Estamos en un tiempo en el que aquellas cosas que considerábamos “antiguas”, propias de tiempos pasados y obsoletas han terminado por revelarse como fundamentales, imprescindibles y hasta innovadoras y ¡revolucionarias! Me refiero a cosas tan elementales como escribir a mano, hacerlo sobre papel, leer también en papel y practicar la expresión oral, tanto como sujeto que escucha como sujeto que habla e hila un discurso correctamente armado (según el registro de lenguaje del que se trate).
Y esto es así como reacción a un proceso de digitalización / virtualización, que se ha expandido de manera exponencial, generando una serie de disfunciones y un retroceso (no sólo un cambio) en el ámbito de lo educativo y lo cultural, entre otros. La puesta en cuestión de un precepto milenario: la materialidad de la cultura (incluida aquella que se denomina “inmaterial”, que nada tiene que ver con lo virtual) no nos ha aportado, visto ya con cierta distancia, no una nueva ilustración –como se nos dijo-, ni una absoluta universalización de la cultura, sino, en todo caso, un gran parque de atracciones global, dado que lo único que hay detrás es, eso sí, es la última y potente mutación del capitalismo.

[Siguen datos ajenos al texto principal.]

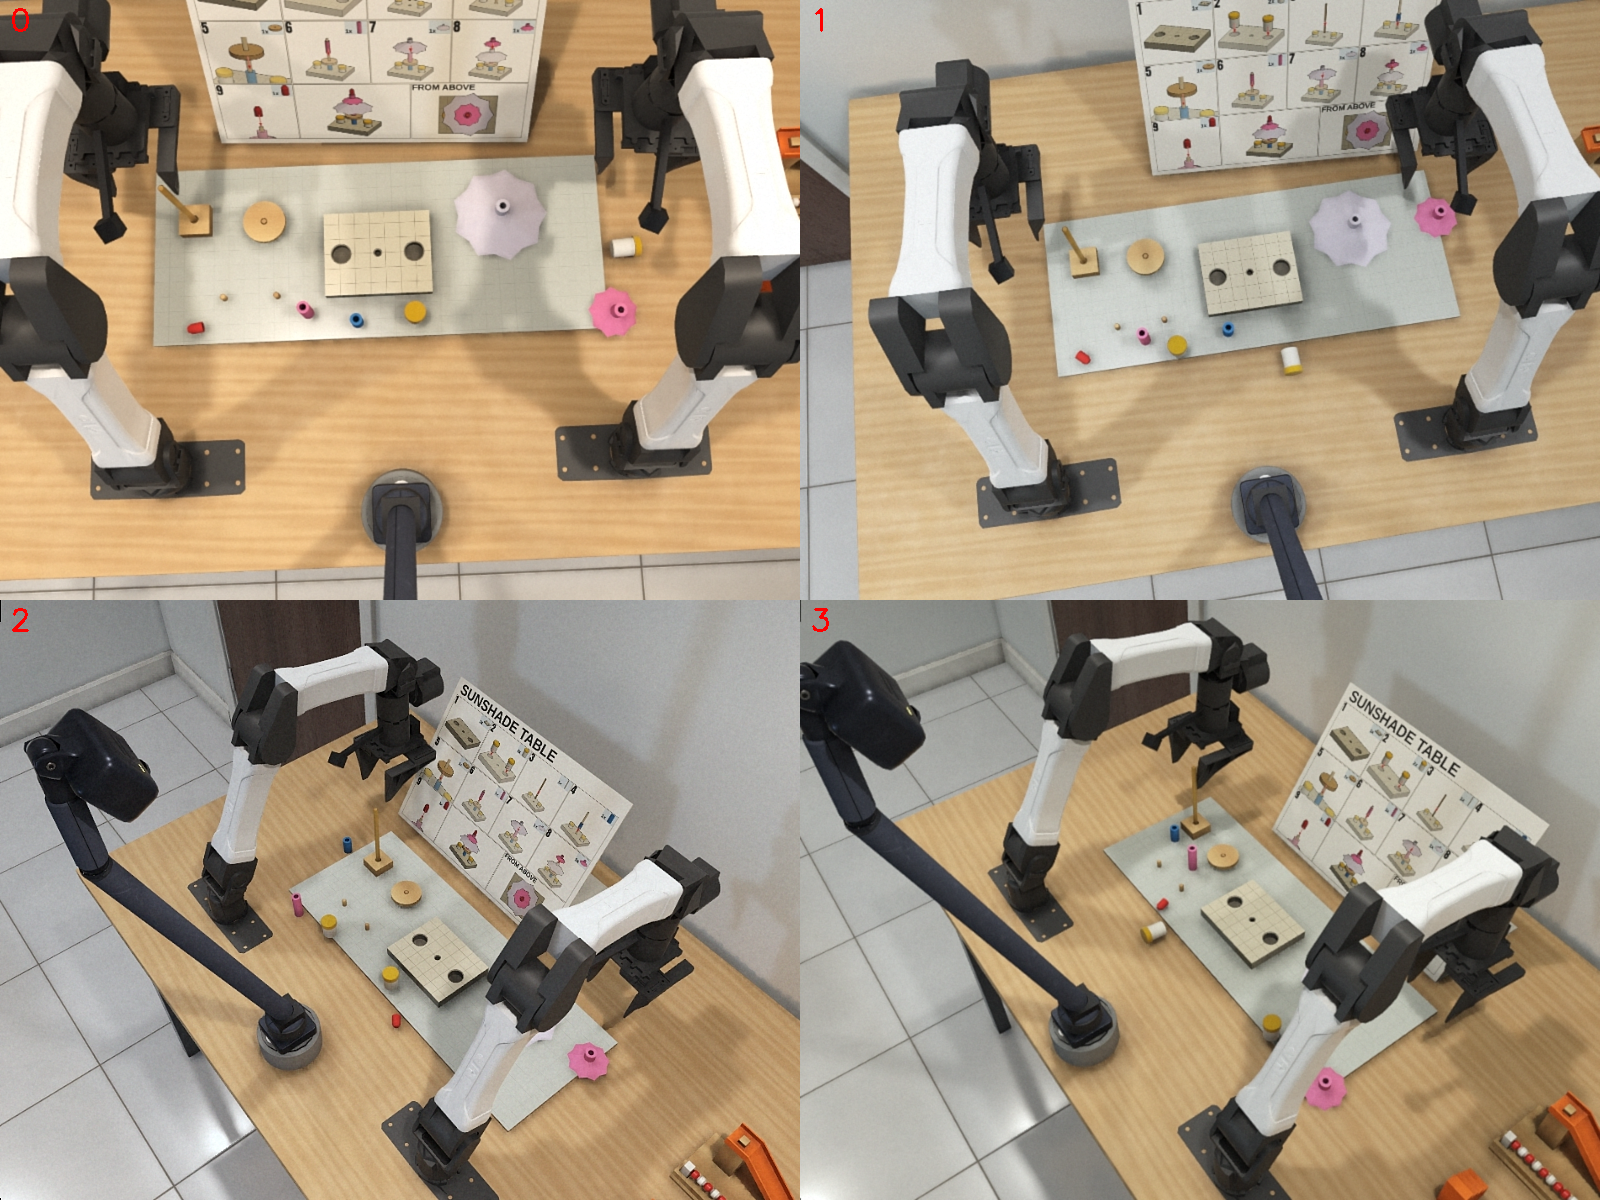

Sostiene George Steiner que la cultura occidental es una cultura libresca, construida sobre un conjunto de textos de referencia. En cualquier caso, obviando la perspectiva eurocéntrica, esa cultura ha tenido siempre una base material y el libro de papel ha sido una expresión fundamental de la misma. La proliferación e intermediación de todo tipo de pantallas, incluso, en un futuro próximo, aquellas que prescindirán hasta del propio soporte físico de las mismas, no es inocuo, y eso cualquier docente, por ejemplo, que no haya sido también abducido por las mismas lo sabe y lo sufre.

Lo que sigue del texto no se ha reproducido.